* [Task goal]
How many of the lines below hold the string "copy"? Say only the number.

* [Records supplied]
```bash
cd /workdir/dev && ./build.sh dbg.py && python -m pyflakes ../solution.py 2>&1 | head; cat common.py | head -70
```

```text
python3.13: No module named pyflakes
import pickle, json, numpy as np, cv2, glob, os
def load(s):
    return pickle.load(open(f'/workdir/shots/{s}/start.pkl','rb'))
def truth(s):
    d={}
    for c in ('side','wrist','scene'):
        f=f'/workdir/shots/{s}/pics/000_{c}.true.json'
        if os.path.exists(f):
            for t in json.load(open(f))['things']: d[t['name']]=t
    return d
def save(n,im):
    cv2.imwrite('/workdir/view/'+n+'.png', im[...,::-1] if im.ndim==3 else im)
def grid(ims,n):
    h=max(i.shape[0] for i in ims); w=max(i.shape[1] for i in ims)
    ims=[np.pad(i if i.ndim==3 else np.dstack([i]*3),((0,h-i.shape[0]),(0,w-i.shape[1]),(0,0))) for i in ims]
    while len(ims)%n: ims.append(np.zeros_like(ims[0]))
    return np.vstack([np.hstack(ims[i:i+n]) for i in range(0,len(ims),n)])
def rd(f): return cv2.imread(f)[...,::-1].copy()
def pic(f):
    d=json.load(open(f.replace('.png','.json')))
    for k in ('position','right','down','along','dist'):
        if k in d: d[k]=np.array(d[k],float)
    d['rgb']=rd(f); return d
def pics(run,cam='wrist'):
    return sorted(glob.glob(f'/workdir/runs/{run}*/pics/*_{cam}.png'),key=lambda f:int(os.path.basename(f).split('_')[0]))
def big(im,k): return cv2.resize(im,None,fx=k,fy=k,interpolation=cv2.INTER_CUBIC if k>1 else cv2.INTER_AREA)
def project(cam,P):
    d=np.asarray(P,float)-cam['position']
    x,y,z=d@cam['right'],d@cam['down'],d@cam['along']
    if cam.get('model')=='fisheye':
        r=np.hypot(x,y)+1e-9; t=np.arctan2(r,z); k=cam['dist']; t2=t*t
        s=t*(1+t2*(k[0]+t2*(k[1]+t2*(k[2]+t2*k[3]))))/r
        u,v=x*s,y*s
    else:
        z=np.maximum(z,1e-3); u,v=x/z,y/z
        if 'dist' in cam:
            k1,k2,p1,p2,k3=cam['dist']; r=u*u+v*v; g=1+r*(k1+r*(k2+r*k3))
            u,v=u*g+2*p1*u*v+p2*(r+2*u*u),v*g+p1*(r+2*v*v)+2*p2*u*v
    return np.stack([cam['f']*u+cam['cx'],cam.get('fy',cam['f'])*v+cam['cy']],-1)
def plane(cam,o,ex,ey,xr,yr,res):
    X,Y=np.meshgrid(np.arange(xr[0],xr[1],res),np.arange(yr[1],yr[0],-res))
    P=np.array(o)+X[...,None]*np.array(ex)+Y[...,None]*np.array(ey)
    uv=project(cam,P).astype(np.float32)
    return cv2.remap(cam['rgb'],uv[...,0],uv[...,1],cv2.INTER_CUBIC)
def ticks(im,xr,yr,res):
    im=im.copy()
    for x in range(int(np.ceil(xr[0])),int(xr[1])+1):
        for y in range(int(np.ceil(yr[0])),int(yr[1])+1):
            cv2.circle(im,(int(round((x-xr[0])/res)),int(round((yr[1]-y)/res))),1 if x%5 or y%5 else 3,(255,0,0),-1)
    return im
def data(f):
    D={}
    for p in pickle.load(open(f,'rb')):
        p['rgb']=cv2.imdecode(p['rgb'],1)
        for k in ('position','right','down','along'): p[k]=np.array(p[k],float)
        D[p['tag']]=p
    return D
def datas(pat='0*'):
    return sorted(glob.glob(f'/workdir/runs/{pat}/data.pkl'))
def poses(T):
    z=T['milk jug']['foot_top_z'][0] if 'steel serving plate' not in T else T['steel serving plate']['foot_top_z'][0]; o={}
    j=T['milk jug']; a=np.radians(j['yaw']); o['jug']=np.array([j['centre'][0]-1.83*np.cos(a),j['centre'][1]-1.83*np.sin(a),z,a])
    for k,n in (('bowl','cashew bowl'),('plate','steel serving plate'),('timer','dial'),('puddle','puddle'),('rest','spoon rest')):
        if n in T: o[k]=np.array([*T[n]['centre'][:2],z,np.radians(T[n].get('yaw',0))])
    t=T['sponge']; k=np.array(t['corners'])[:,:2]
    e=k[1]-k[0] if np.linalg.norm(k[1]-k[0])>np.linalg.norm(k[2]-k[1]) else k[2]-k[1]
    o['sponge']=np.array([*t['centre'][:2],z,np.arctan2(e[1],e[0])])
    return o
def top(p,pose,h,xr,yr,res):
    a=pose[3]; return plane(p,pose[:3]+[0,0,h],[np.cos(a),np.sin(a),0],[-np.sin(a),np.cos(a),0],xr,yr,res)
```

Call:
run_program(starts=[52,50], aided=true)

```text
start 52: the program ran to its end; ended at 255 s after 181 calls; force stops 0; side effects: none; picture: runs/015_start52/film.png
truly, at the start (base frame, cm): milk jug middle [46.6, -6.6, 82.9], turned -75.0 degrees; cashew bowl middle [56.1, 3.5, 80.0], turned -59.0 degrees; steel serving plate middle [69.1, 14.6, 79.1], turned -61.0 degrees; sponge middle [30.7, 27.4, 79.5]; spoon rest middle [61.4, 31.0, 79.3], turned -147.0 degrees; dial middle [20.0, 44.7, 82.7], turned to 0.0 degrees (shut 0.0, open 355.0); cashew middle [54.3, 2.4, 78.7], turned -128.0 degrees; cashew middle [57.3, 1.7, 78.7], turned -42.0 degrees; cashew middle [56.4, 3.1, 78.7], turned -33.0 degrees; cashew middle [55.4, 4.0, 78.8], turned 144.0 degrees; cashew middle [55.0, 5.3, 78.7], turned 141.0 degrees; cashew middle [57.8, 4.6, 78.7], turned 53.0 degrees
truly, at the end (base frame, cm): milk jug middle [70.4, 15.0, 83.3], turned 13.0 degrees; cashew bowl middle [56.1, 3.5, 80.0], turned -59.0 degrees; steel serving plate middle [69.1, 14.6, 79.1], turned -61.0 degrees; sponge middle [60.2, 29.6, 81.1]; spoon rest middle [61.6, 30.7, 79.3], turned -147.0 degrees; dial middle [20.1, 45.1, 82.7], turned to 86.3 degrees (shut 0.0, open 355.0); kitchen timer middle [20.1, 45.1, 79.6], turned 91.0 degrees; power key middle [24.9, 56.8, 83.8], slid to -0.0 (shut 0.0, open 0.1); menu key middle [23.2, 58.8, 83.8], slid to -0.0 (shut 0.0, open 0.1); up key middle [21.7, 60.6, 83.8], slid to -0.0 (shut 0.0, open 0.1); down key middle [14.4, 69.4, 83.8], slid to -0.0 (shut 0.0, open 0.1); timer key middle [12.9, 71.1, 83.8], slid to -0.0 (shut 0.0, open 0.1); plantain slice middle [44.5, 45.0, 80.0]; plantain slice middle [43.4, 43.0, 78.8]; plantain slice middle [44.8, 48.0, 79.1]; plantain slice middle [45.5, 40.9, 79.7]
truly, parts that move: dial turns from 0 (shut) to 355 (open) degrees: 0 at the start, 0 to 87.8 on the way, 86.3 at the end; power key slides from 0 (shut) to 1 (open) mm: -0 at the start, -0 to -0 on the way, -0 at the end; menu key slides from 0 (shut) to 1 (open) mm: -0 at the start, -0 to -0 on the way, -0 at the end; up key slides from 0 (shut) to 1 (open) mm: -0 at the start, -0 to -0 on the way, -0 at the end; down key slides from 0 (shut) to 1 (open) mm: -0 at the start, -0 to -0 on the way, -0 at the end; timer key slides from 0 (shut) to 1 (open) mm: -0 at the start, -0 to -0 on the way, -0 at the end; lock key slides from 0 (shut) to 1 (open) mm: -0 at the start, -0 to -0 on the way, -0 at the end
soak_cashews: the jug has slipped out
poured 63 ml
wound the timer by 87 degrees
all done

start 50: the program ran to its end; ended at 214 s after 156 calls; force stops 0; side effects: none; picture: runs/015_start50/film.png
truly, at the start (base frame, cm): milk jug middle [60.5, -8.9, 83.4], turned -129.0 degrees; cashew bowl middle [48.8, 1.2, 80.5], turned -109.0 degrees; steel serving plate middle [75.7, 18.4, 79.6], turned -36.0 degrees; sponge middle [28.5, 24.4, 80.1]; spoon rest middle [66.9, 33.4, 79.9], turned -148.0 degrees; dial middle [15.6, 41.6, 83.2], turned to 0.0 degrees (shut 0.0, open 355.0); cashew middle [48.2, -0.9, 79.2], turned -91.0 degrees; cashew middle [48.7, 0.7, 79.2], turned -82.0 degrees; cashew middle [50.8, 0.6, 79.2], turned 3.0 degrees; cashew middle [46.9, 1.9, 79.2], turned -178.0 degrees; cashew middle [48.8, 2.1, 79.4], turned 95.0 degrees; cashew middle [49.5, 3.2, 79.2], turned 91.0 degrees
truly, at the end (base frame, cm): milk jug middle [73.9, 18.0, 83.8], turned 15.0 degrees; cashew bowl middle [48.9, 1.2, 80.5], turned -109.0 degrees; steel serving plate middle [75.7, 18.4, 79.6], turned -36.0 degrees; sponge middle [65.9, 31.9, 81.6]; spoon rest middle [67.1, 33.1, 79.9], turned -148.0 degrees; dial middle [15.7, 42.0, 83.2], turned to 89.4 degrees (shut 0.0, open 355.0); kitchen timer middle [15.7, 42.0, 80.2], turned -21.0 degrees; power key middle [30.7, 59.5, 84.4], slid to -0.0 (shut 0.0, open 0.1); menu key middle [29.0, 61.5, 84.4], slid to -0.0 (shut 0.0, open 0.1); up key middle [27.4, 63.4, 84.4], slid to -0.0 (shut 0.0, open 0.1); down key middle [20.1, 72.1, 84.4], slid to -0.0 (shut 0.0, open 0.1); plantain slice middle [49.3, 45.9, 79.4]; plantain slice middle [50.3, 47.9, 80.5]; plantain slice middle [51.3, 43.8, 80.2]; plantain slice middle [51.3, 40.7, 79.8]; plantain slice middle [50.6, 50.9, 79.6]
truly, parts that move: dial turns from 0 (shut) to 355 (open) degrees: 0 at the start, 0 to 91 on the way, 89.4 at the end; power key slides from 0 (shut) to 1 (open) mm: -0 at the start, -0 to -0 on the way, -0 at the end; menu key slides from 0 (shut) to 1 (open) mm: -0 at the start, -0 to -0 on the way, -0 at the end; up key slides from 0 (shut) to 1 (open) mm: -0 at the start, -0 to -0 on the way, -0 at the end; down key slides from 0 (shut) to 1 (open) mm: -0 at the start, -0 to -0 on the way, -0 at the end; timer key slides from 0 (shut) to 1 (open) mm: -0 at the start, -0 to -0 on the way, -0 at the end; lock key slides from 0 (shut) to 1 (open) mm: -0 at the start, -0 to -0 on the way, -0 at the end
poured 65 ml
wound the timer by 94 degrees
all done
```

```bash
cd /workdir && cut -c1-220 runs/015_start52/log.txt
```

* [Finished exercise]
2